Çalıyor.. Çalıyor.. Çalıyor..
Cevap vermiyor lanet olasıca göt herif. İnsan dokunamadığı birini nasıl özleyebilir ki! Çok saçma saçma saçma.. Lanet olsun. Sesini duymaya ihtiyacım vardı. Özledim, sesini özledim.
Odama çıktım. Kendimi sırt üstü yatağımın üstüne attım. Gözlerimi kapattım. Aklıma bugün parkta olanlar geldi. Garip o ojeli çocuğu düşünmeden duramıyorum. Bana Bayan Siyah demesini, hafif olan tebessümünü, sanki birbirimiz için yaratılmışız gibi. Davranışları, düşünce şekli.. Ona bir süre daha ismimi söylemeyeceğim.
Telefonumun bildirim sesiyle gözlerimi açtım. Uyuya kalmışım.. Büyük bir telaş ile telefonuma uzandım. Saat sabahın 04.35'ı hangi mal mesaj atar ki? TURKCELL mi!! Bu ne ya.. Şaka mı yapıyorlar. Bu saatten sonrada uyuyamam artık. Yatağımdan kalkarak odamın içinde sigara paketimi arıyorum. Bütün çabalarımın sonunda buldum.
Penceremin önüne geçip sigaramı yaktım. Dışarısı karanlık, her ne kadar evde durmak istemesem de hasta olmak istemiyorum. Hava soğuk sonuç itibariyle. Tabletime uzanıp rastgele bir şarkı açtım. Green Day - Time Of Your Life. Parktaki çocuğu düşünerek uyuduğuma inanamıyorum. Beni bu kadar etkilemesi fazla garip..
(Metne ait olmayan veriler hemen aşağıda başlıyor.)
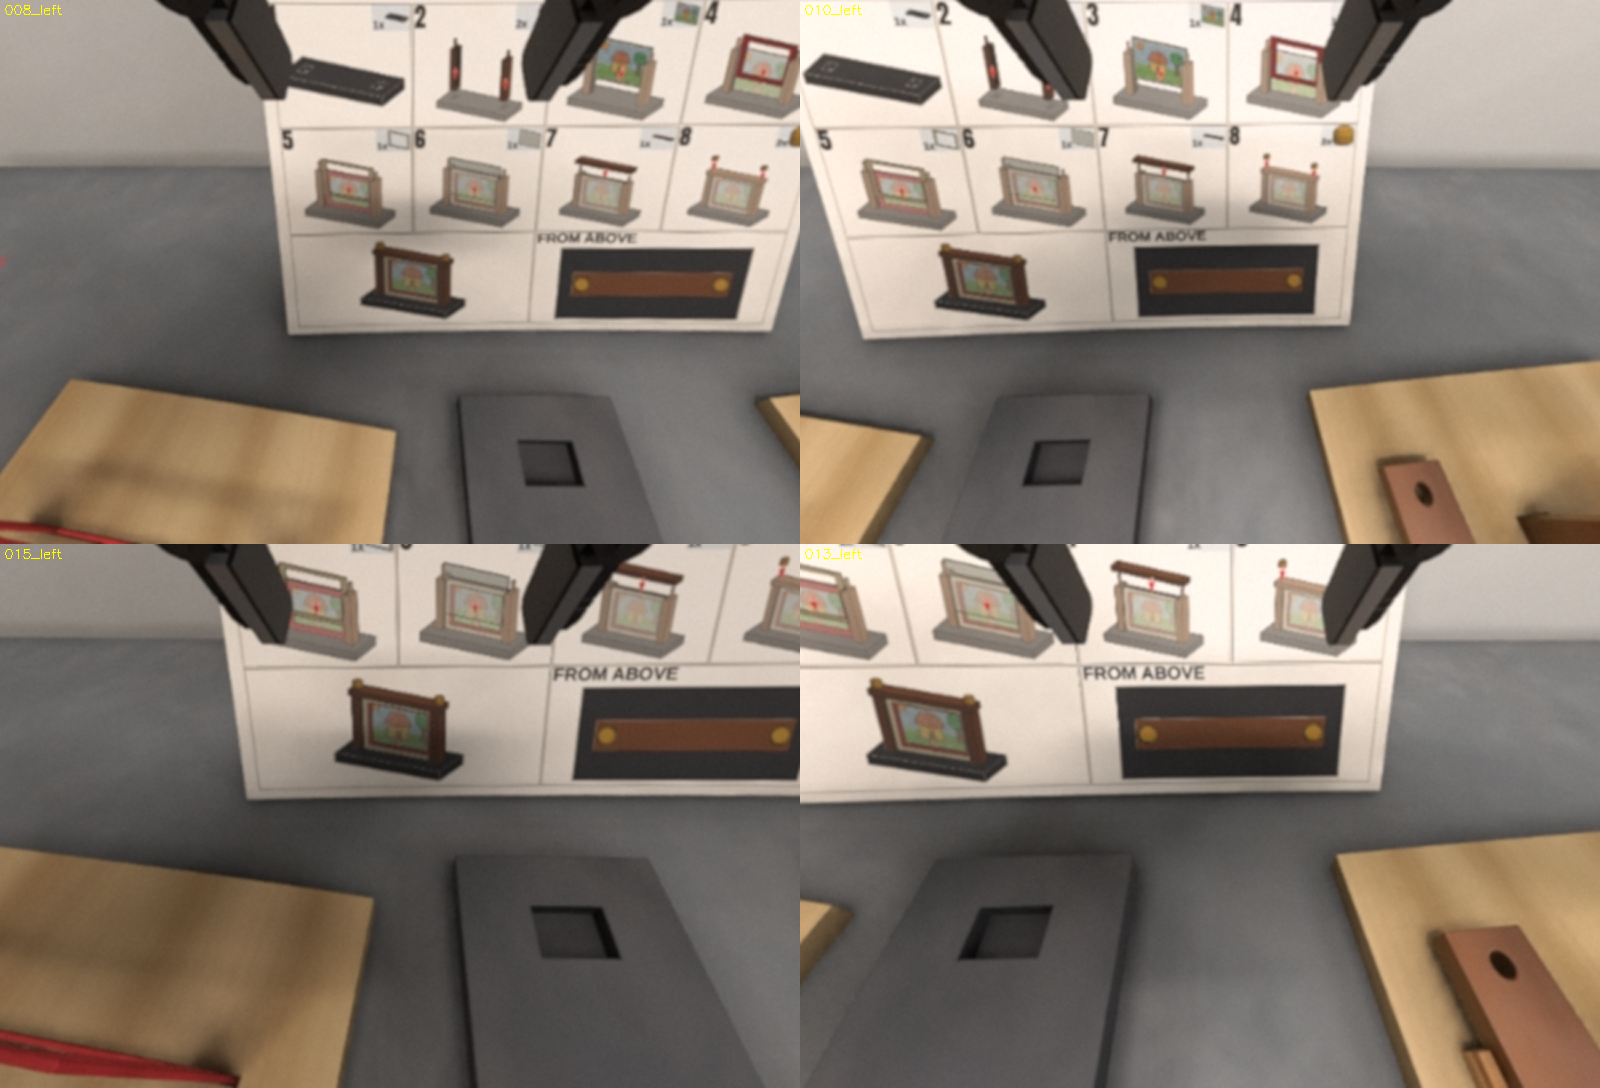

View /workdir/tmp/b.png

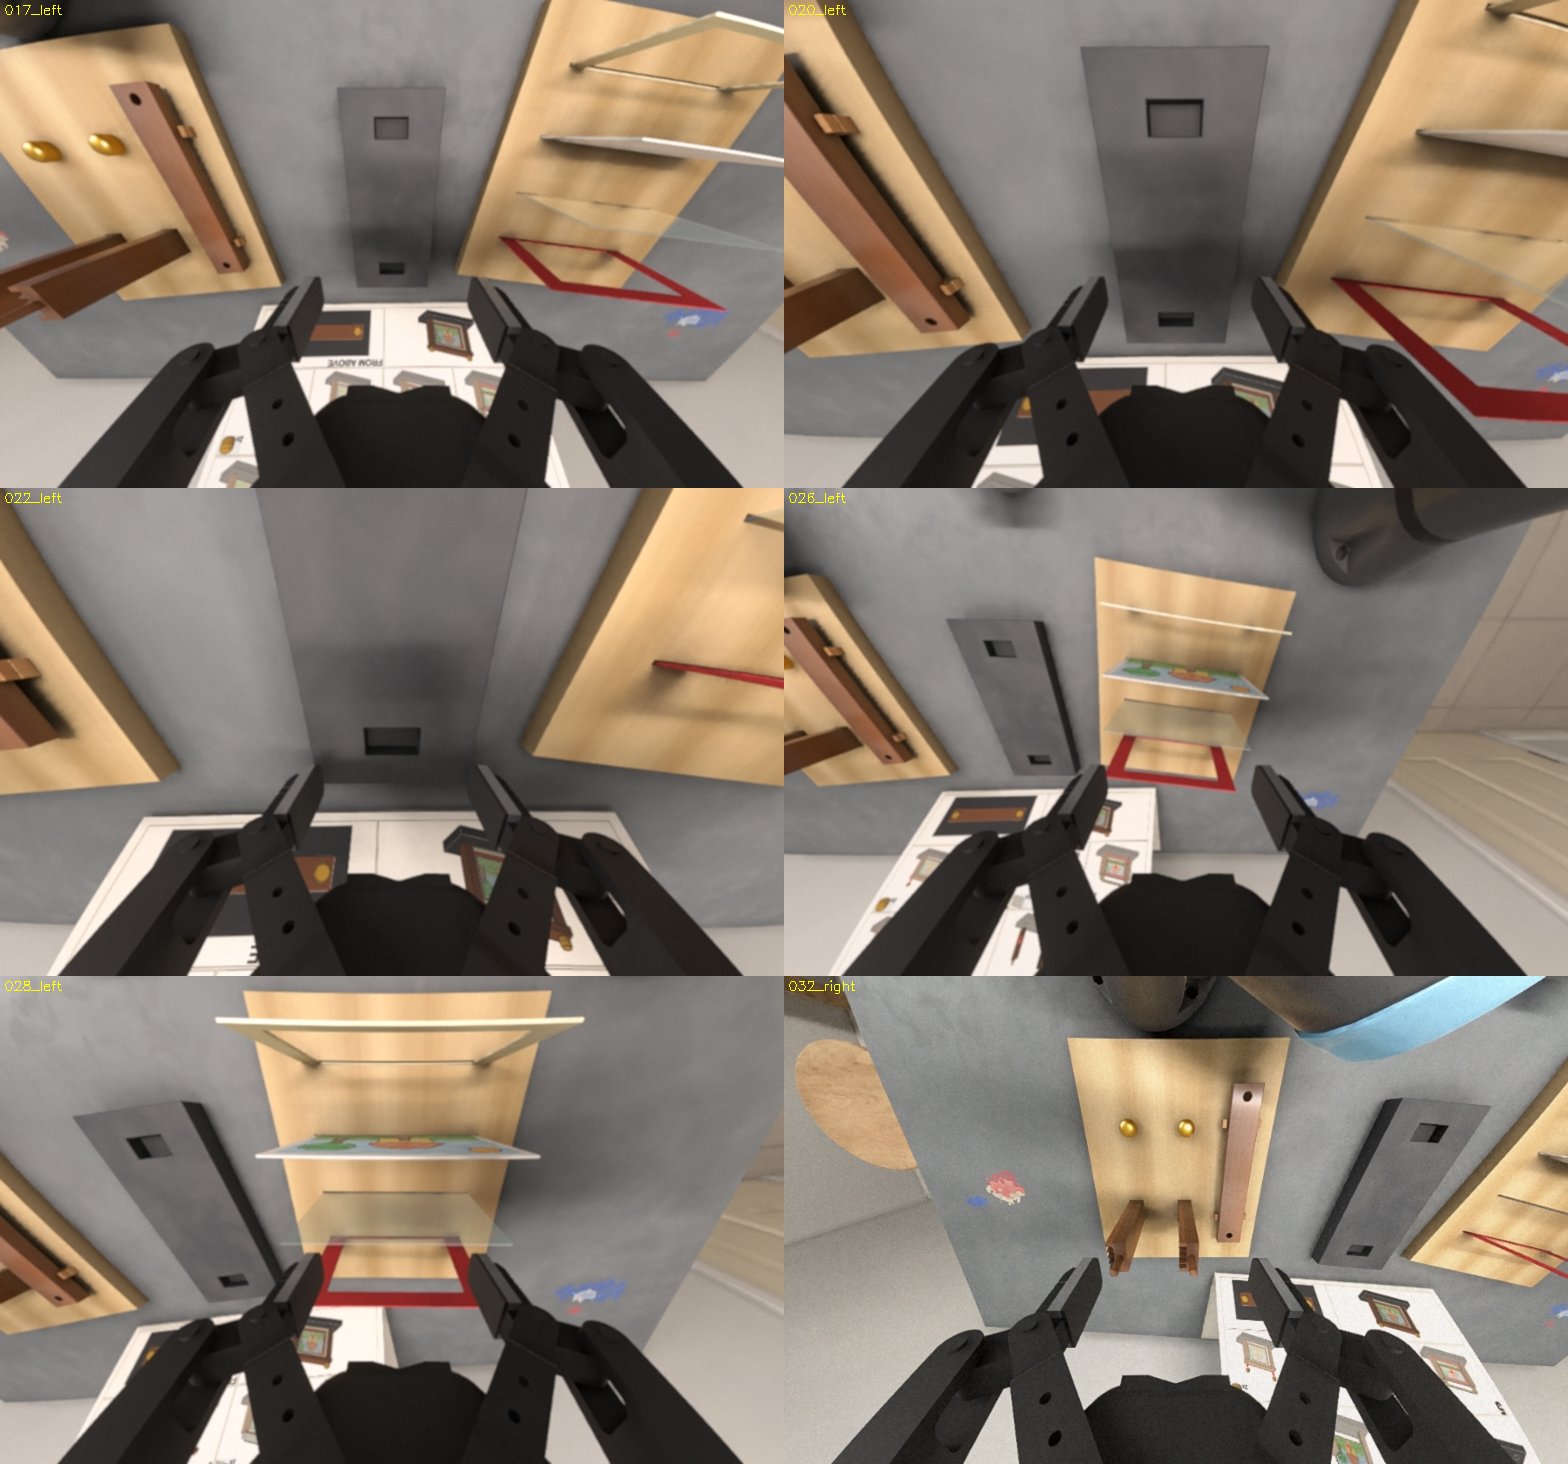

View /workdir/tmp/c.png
Uyuşuk ve uykulu bir şekilde odamı terk ettim. Alt katta ki banyoya girdim. Tişörtümü çıkardıktan sonra bileklerme baktım. Yavaş yavaş kabuk tutuyorlar..
Ilık bir duş aldıktan sonra odama çıkmadan saçlarımı kuruttum. Mutfağa geçip sütü dolaptan çıkardım. Sütü ısıtırken bir yandan da kaseye kırmızılı meyveliyi boşalttım. Bir kaşık ve kaseyi alıp odama çıktım. Üzerime dolaptan rastgele aldığım bir tişört ve tayt gecirdim.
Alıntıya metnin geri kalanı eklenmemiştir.